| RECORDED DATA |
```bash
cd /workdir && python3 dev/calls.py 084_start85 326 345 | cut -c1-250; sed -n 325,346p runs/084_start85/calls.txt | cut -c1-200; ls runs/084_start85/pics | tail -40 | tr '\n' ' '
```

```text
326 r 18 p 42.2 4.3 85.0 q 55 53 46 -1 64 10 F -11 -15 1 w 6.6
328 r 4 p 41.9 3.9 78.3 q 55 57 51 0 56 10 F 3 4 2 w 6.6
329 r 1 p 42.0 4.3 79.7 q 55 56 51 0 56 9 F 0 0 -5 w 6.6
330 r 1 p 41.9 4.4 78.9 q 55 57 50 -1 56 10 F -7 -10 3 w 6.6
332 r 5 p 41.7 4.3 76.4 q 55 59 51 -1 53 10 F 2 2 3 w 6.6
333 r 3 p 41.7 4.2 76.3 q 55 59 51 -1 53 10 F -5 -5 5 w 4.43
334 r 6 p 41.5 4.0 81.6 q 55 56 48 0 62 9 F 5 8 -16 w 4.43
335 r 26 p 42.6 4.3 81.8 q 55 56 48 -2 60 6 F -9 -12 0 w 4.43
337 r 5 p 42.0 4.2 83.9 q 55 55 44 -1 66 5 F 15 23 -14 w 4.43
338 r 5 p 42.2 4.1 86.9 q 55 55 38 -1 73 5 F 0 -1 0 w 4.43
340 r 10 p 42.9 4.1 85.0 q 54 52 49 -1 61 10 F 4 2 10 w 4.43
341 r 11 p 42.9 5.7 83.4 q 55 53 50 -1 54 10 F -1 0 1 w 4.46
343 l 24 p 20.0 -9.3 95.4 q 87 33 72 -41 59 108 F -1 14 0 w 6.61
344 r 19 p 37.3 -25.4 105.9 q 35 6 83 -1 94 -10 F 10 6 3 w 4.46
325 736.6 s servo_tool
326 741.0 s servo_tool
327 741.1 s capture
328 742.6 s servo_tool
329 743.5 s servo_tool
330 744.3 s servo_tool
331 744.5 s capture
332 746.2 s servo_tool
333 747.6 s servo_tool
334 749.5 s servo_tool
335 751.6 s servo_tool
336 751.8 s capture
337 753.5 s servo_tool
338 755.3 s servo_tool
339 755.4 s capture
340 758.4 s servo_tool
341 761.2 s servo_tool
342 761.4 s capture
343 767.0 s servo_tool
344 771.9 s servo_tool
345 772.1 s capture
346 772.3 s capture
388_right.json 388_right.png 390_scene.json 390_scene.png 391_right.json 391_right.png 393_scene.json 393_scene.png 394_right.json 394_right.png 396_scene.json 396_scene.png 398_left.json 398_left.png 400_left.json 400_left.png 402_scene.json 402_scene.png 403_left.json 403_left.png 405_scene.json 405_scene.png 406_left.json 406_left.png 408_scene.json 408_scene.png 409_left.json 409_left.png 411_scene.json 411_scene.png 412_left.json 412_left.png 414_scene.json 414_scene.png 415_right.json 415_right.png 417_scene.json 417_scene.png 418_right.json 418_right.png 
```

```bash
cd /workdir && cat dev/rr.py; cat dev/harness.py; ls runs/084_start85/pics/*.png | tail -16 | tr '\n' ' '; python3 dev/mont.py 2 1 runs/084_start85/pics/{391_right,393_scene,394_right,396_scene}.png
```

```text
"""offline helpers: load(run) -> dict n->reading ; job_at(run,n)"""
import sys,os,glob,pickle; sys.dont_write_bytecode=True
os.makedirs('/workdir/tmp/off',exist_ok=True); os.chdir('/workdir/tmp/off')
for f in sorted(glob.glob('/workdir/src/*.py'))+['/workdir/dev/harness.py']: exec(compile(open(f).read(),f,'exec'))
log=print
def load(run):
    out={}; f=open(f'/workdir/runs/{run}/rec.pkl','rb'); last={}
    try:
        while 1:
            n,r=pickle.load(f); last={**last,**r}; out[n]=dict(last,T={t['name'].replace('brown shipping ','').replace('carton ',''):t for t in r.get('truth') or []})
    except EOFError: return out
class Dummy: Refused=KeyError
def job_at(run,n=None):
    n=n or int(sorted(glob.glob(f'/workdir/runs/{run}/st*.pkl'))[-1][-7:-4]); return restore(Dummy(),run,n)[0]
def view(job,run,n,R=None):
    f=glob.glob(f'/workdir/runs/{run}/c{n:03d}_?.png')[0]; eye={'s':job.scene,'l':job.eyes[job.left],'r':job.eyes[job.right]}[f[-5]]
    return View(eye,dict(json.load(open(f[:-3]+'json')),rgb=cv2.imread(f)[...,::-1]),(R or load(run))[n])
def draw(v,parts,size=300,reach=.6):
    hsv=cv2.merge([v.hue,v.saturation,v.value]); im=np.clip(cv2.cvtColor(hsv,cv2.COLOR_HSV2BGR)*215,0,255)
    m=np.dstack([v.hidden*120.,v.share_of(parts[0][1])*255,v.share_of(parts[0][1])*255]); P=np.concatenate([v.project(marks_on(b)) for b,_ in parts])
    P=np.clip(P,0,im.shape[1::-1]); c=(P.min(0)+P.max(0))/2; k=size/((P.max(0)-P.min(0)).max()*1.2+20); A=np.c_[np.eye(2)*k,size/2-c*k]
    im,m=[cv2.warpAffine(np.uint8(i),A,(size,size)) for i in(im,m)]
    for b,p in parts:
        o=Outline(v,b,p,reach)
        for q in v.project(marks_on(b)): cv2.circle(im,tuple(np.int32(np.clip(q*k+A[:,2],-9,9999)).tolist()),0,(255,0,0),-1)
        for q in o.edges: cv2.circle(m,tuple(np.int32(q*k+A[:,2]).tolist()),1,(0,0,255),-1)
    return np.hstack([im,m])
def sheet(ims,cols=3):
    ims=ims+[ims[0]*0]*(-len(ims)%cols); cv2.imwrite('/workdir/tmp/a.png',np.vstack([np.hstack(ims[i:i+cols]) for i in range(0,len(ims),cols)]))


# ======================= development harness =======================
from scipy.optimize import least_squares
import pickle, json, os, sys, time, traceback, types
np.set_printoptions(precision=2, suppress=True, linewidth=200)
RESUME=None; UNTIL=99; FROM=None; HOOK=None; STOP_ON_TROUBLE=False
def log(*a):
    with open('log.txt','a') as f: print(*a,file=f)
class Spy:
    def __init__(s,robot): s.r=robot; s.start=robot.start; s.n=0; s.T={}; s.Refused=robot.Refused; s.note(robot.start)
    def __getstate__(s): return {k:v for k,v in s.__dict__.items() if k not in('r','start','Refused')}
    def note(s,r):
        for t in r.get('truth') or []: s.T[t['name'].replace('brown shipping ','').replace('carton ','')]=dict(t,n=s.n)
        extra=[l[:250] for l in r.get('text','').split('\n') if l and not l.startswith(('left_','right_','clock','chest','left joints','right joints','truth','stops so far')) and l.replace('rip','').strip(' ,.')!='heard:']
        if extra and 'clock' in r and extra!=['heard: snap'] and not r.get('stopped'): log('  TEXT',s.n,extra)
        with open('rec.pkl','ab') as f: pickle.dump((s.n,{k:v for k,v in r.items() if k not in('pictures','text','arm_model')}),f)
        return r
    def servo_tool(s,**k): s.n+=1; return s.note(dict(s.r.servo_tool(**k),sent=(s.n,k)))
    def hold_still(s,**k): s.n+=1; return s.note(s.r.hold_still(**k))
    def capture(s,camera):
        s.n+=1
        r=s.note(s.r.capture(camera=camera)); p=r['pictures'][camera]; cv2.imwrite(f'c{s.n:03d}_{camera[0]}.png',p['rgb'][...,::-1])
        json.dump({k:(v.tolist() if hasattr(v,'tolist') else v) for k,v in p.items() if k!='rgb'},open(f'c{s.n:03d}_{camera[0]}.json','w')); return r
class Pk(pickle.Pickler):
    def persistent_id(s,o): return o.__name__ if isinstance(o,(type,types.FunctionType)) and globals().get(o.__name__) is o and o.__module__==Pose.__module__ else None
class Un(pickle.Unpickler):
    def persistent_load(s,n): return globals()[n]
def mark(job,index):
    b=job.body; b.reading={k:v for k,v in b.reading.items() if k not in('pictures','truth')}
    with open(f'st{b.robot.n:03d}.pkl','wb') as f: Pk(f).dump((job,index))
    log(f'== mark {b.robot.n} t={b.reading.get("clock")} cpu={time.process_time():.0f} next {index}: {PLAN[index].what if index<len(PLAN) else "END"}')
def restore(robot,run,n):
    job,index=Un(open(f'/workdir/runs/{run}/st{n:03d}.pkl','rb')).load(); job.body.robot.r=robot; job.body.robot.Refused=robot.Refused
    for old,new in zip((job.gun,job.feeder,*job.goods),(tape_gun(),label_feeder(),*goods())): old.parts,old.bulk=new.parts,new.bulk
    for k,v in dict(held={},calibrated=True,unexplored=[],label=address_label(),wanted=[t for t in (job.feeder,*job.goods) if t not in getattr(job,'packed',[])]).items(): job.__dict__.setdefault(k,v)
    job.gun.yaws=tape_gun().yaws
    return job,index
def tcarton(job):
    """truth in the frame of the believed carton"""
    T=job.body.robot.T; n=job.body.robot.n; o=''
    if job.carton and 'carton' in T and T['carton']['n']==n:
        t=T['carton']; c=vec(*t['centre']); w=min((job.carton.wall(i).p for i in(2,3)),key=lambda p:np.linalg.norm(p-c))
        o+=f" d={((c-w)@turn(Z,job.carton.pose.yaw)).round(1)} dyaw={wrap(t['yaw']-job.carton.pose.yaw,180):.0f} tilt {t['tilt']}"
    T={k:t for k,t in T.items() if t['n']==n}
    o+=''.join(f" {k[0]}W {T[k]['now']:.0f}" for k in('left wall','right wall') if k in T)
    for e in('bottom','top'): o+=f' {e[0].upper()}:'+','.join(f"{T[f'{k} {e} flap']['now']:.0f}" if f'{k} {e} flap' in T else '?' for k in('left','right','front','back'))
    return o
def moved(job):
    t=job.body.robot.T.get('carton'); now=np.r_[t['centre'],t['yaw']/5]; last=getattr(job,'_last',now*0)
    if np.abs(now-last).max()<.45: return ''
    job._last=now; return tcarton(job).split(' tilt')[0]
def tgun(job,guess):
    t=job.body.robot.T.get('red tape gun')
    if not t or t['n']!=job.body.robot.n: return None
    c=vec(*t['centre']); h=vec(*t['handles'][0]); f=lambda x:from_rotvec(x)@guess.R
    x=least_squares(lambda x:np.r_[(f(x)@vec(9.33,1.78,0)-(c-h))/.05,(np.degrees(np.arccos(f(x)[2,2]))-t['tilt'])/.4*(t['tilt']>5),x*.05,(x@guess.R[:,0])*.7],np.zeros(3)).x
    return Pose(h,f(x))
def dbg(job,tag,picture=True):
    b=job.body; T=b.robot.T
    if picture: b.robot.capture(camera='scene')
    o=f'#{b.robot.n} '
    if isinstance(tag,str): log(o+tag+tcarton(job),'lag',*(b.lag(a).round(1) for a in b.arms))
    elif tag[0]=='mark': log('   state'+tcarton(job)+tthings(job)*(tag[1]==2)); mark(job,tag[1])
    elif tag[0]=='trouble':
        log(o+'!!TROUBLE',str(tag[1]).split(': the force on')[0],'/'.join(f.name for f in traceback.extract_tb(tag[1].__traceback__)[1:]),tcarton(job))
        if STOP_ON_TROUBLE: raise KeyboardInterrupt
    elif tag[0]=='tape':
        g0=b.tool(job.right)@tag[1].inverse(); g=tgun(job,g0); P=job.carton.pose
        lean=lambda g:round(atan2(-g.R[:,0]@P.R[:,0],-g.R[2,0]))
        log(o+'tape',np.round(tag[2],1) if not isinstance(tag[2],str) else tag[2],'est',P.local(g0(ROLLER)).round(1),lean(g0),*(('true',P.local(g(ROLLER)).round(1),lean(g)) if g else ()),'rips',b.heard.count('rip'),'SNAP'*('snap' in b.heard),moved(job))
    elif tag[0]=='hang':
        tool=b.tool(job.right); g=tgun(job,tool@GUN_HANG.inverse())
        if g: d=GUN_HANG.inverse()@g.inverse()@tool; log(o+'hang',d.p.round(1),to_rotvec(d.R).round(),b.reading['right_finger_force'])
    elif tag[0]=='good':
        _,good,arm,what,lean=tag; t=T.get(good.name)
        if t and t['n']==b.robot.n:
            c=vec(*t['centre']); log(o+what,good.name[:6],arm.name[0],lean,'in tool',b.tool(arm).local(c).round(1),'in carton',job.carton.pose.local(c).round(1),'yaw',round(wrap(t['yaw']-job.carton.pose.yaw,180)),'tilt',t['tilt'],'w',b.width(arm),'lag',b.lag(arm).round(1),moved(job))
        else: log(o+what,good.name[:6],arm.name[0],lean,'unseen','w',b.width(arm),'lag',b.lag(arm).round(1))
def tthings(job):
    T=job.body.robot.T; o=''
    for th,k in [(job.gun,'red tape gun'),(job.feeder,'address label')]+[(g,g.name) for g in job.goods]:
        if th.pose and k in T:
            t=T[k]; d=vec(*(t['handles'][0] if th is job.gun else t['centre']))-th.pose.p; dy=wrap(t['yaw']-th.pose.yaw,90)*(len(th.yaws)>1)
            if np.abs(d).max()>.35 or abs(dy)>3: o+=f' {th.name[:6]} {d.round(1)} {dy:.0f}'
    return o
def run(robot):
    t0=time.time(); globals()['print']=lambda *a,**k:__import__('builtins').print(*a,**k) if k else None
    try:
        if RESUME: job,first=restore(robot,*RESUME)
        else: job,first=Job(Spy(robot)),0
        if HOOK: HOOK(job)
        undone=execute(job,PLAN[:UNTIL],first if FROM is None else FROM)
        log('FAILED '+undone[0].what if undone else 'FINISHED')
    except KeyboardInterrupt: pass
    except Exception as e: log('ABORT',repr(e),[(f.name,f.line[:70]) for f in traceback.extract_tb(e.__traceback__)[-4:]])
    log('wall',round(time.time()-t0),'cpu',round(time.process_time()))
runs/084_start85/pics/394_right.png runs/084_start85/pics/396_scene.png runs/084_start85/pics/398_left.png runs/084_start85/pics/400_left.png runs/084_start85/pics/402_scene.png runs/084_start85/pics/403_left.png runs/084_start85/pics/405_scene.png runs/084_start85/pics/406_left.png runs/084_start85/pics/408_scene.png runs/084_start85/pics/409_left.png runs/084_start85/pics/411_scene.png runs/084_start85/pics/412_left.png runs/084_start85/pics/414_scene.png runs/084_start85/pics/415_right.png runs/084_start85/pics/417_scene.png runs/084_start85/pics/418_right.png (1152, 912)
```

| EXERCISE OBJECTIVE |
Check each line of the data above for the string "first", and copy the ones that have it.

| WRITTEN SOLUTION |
        if RESUME: job,first=restore(robot,*RESUME)
        else: job,first=Job(Spy(robot)),0
        undone=execute(job,PLAN[:UNTIL],first if FROM is None else FROM)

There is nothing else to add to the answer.